Anna tak bisa berkata-kata. Gadis ini terlihat masih syok berat.
“Lalu siapa mere—”
Ucapan Micha terputus ketika ia melihat wajah pemuda yang pernah ia temui ketika seminar waktu itu.
“Lho? Kamu?” pekik Micha.
Pemuda pemilik mata serigala ini lantas tersenyum, “Ya ini aku, Kak. Aku benar-benar tidak menyangka kita bisa bertemu kembali.”
Micha hanya terdiam karena ucapan pemuda ini memanglah benar. Micha kembali merasakan debaran yang amat kuat di jantungnya. Namun, kali ini ia tidak akan melarikan diri seperti waktu lalu. Ia butuh penjelasan mengapa Anna bisa ada bersama pemuda tampan ini dan satu temannya.
“Apa baru saja terjadi sesuatu? Kalian berdua berniat berbuat jahat pada temanku, ya!” tuduh Micha sembarangan.
Pemuda tampan ini kompak mendelik kaget bersama dengan temannya.
“Ha?! Itu tidak benar, Kak. Kami malah baru saja menolong teman Kakak dari kejahatan,” jawab pemuda ini.
Micha lantas menatap Anna, “Apa yang mereka katakan itu benar, Na?”

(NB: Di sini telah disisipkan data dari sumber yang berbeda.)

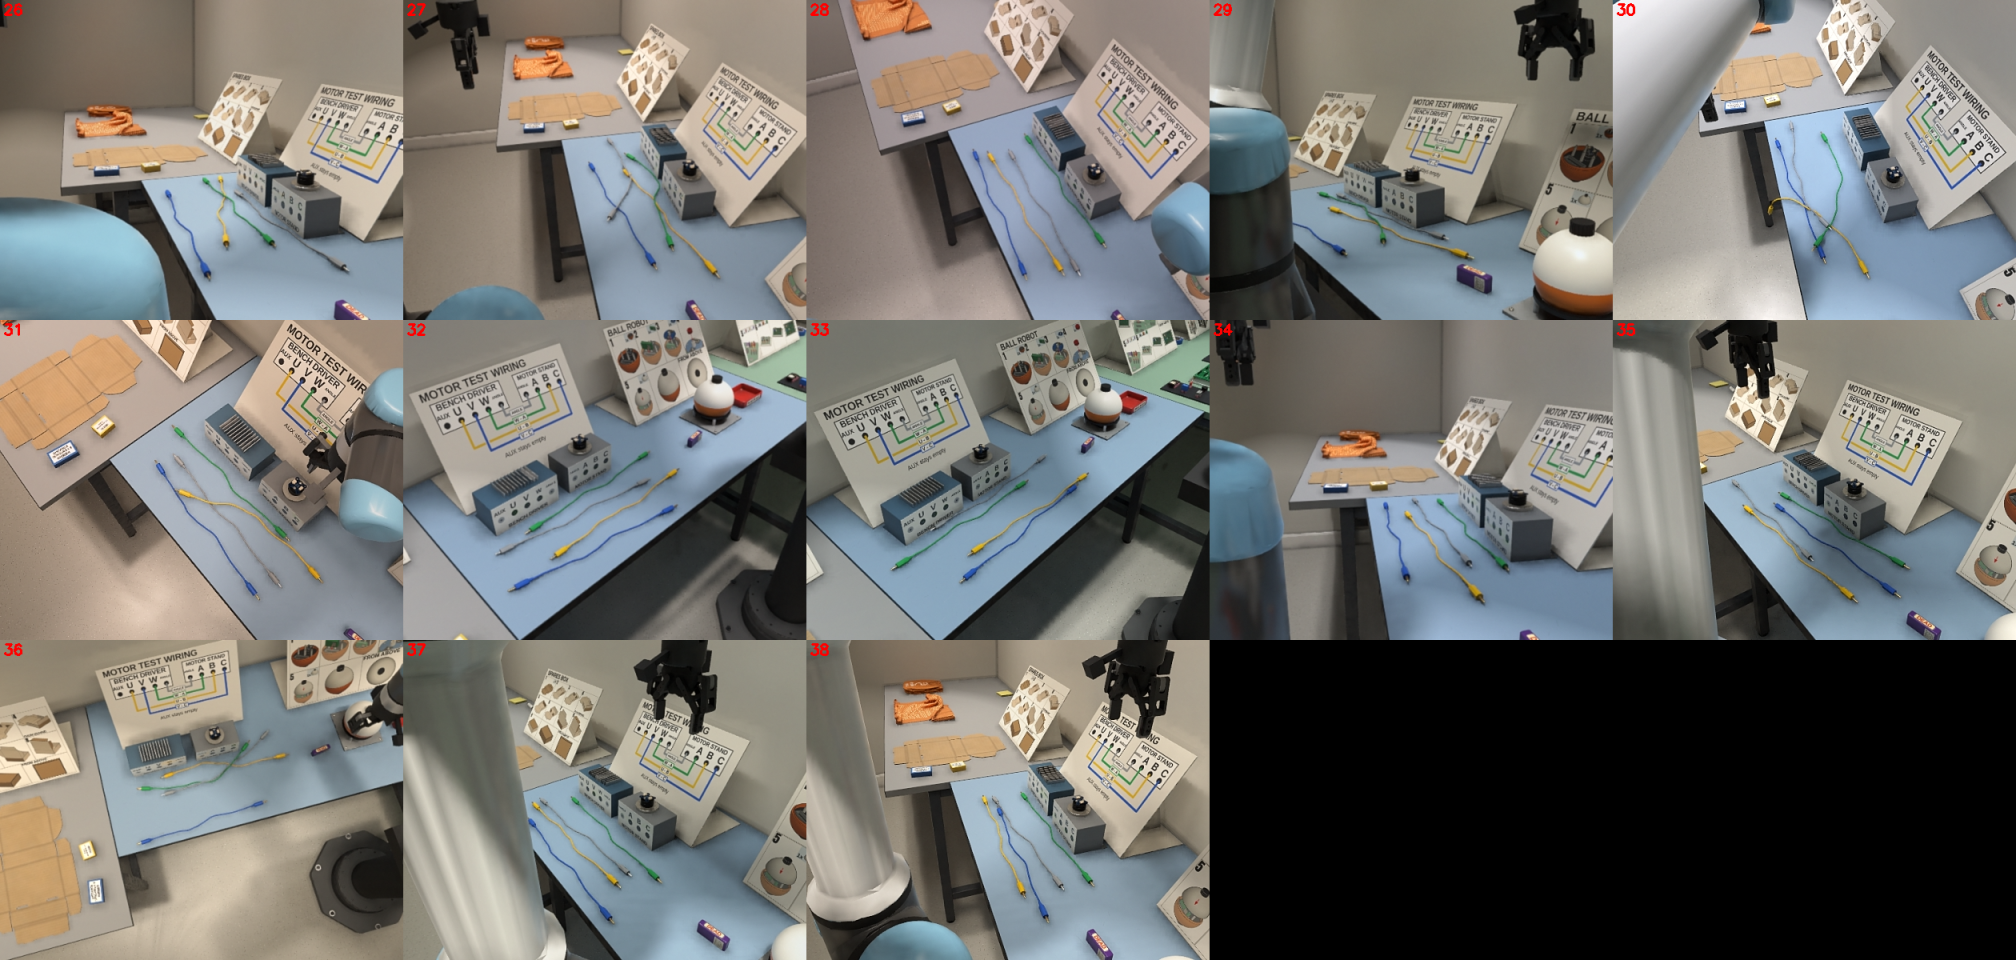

Anna mengangguk, “Iya, Cha. Aku hampir saja di begal. Untung saja sebelum para penjahat itu melancarkan aksinya, dia datang bersama dengan temannya ini dan menolongku,” jawab Anna sambil menunjuk kedua pemuda tampan ini.
Setelah mendengar jawaban Anna, Micha menjadi sedikit merasa bersalah. Ah... Mengapa Micha asal menuduh seperti itu?
Micha lantas menatap pemuda pemilik hidung paruh elang ini dengan ekspresi malu.
“Eum… maafkan aku. Aku sudah asal menuduh kalian,” ujar Micha sambil menggerak-gerakkan kedua bola matanya untuk menghindari tatapan tajam pemuda di hadapannya ini.
Pemuda ini tersenyum ramah dan sangat tampan, “Iya, Kak. Baiklah. Bagaimana jika Kak Anna pulang bersama dengan Kakak saja? Sementara aku dan Roy mengikuti dari belakang. Sepeda motor Kak Anna biar aku yang membawanya.”
Micha menatap Anna sejenak, seperti sedang menunggu jawaban Anna. Namun, ternyata gadis ini langsung mengangguk mengiyakan.
“Baiklah. Terima kasih,” ucap Micha pada pemuda ini dan juga temannya.
Micha lantas menggandeng tangan Anna untuk menghampiri mobilnya yang terparkir di seberang jalan.
“Malam ini kamu menginap di rumahku saja ya, Cha? Aku ingin bercerita banyak hal padamu tentang kejadian yang baru saja menimpaku,” ujar Anna dengan nada memohon.
Micha menatap Anna lalu tersenyum dan mengangguk, “Baiklah, Na.”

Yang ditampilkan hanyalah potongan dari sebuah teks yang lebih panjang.